The 116th Colored Troops remained on duty at Camp Nelson until September 1864, and took part in the defense of Camp Nelson and Hickman's Bridge during an attack by troops under the command of Nathan Bedford Forrest.

From September to October 1864, the regiment joined the Army of the James at City Point, Virginia.
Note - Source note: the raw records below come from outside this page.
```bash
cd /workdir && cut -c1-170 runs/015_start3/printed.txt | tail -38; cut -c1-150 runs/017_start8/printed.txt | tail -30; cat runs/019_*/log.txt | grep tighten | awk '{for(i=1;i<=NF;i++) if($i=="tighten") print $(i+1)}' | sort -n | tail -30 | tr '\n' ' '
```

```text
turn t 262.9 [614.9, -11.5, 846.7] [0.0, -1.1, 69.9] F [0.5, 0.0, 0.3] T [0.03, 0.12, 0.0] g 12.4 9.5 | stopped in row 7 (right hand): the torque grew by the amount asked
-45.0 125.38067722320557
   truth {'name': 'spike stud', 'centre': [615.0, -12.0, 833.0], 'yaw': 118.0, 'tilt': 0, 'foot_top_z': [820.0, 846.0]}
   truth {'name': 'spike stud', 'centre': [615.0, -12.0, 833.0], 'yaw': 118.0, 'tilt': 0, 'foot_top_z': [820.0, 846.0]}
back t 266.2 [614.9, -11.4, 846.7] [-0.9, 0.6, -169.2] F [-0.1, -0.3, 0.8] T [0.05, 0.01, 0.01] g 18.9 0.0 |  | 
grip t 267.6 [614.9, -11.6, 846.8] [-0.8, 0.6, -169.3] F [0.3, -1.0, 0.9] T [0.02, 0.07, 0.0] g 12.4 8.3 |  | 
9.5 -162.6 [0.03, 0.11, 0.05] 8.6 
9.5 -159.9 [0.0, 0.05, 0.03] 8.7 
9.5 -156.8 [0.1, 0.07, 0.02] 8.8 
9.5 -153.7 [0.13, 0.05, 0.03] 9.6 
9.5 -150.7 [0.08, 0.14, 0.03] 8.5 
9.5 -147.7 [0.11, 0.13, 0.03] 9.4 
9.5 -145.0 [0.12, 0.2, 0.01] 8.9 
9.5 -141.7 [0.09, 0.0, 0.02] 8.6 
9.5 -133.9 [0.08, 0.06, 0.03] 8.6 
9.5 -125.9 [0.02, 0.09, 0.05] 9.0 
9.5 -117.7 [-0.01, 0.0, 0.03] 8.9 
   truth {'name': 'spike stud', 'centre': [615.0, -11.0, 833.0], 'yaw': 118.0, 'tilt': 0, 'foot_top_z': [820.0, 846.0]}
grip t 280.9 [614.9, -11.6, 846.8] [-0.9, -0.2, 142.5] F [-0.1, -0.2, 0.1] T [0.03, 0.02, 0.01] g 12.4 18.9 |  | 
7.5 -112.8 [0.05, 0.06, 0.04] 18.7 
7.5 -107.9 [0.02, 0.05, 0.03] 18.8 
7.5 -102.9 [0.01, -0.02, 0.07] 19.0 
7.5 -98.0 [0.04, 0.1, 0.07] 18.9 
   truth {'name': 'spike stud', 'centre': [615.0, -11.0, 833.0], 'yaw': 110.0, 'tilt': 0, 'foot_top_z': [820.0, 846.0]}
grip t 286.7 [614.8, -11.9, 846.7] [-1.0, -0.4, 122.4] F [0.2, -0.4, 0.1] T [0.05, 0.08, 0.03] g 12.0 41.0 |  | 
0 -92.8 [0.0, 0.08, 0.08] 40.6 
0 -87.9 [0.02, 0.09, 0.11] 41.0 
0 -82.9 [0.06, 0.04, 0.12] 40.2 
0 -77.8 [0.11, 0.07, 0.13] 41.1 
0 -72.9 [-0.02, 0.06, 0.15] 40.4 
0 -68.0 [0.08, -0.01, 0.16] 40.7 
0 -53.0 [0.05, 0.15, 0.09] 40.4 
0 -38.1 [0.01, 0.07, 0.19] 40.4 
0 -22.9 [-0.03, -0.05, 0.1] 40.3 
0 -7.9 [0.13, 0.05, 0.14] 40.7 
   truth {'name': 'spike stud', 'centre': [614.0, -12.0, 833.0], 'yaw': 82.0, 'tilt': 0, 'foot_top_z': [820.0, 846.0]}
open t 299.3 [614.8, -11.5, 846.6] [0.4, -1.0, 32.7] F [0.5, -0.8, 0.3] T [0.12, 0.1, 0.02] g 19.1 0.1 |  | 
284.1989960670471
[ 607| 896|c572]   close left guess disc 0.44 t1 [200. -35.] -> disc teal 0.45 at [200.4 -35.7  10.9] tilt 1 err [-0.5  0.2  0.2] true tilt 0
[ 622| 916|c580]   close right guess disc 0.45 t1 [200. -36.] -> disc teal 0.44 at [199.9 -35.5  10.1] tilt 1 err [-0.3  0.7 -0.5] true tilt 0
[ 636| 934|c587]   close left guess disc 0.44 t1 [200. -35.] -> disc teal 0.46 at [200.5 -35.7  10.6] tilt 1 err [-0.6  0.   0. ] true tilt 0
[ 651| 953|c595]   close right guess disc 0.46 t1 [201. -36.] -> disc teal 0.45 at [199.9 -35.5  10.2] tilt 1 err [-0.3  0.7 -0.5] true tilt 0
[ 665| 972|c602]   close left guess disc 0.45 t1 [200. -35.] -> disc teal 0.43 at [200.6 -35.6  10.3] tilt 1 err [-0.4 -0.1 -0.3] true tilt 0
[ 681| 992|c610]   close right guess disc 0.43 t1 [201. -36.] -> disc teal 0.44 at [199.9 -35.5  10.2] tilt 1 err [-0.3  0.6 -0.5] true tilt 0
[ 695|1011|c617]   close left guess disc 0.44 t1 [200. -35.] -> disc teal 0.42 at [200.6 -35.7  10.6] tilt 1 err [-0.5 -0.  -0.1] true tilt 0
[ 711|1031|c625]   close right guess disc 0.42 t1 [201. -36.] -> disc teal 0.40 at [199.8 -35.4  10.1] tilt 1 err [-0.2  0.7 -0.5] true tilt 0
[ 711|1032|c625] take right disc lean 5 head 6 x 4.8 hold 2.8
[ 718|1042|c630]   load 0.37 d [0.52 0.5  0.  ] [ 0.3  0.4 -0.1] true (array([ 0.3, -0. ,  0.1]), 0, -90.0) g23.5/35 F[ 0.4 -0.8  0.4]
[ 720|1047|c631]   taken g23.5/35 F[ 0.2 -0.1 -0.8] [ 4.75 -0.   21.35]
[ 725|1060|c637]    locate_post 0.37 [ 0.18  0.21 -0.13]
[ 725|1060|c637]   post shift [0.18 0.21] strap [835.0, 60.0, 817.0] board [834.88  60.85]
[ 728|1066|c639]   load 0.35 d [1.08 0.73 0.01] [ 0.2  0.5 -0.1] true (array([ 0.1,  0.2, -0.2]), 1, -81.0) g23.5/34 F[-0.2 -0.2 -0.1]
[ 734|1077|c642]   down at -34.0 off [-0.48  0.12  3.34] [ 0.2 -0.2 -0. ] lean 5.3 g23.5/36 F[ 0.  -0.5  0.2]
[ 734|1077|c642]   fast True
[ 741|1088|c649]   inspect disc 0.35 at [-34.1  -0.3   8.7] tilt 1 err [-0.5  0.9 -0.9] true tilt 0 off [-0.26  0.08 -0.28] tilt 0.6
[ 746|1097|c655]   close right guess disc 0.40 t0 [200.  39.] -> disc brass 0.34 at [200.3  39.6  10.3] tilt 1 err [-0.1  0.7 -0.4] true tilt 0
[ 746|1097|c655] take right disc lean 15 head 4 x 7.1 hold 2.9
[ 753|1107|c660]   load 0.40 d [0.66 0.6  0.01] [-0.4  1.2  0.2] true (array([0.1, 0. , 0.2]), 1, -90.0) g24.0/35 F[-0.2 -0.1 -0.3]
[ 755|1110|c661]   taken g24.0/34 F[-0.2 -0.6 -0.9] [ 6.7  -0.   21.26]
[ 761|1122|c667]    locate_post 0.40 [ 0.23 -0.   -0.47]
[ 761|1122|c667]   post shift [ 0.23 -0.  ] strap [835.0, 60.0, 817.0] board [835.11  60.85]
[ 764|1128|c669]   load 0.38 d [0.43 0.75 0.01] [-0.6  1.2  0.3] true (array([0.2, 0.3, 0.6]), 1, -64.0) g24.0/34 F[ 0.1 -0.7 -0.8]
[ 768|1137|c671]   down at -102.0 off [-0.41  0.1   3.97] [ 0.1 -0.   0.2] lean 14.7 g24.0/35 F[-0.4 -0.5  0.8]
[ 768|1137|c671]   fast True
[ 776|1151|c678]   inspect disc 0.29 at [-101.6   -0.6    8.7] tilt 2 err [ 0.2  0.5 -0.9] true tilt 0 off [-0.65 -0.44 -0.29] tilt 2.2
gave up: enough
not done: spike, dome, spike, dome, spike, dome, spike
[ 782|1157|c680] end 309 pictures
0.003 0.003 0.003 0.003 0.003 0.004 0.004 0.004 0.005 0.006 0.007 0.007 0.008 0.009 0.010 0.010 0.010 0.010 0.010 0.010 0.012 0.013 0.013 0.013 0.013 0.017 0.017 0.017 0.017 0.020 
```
Beginning in October 1864, the 116th Regiment took part in the Sieges of Petersburg and Richmond, where it remained until April 1865. During this period the regiment took part in several engagements, including:

- The north side of the James River, October 27 to 28, 1864
- Fatigue duty at Deep Bottom, Dutch Gap and Richmond, November to March 1865
- Hatcher's Run, March 27 to 28
- Appomattox Campaign, March 28 to April 9
- Boydton Road and Hatcher's Run, March 29 to 31
- The fall of Petersburg, April 2
- Pursuit of Lee, April 3 to 9
- Appomattox Court House, April 9
- Surrender of Lee and his army

After Lee's surrender, the 116th Regiment remained on duty at Petersburg until May 25, when it embarked at City Point, Virginia for transport to Texas. Upon arriving in June the regiment assumed duty in the southern part of the state as part of General Philip H. Sheridan's army of occupation, serving in posts including Ringgold Barracks at Rio Grande City.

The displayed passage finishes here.